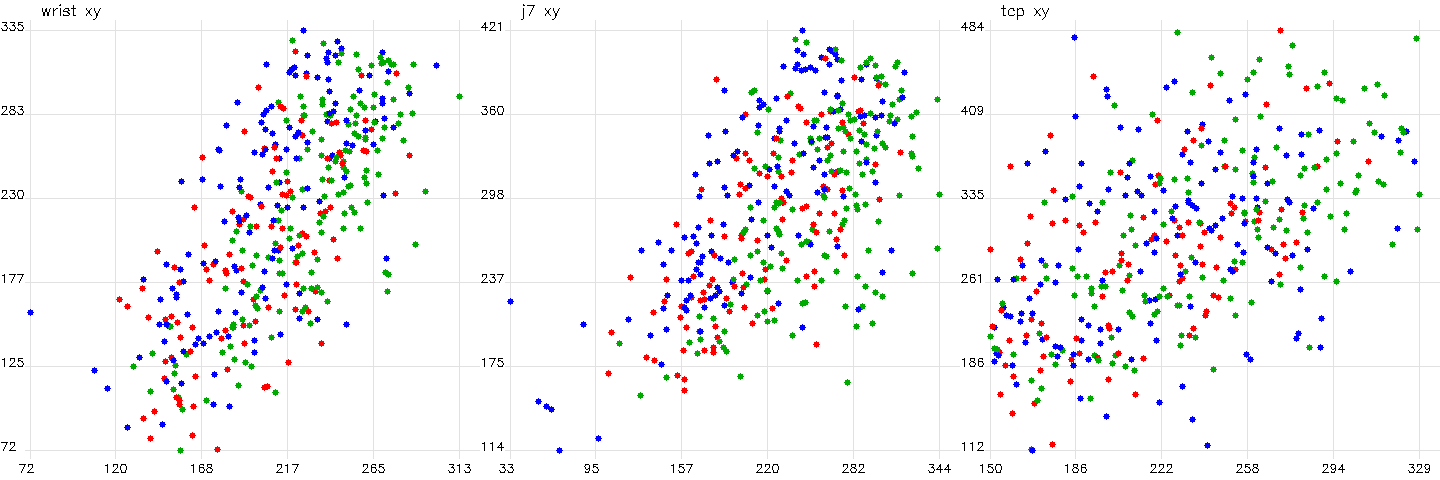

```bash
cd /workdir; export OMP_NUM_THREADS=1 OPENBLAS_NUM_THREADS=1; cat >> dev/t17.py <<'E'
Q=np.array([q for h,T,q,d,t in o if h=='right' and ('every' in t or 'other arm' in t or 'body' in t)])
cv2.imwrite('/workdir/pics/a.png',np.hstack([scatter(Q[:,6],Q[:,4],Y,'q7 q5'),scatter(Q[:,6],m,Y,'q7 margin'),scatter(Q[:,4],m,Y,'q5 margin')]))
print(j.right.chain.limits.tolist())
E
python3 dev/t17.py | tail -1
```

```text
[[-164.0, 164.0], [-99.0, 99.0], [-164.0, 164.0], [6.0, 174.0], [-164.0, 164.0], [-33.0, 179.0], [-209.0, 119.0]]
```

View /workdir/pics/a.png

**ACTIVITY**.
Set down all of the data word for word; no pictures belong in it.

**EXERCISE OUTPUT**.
```bash
cd /workdir; export OMP_NUM_THREADS=1 OPENBLAS_NUM_THREADS=1; cat >> dev/t17.py <<'E'
Q=np.array([q for h,T,q,d,t in o if h=='right' and ('every' in t or 'other arm' in t or 'body' in t)])
cv2.imwrite('/workdir/pics/a.png',np.hstack([scatter(Q[:,6],Q[:,4],Y,'q7 q5'),scatter(Q[:,6],m,Y,'q7 margin'),scatter(Q[:,4],m,Y,'q5 margin')]))
print(j.right.chain.limits.tolist())
E
python3 dev/t17.py | tail -1
```

```text
[[-164.0, 164.0], [-99.0, 99.0], [-164.0, 164.0], [6.0, 174.0], [-164.0, 164.0], [-33.0, 179.0], [-209.0, 119.0]]
```

View /workdir/pics/a.png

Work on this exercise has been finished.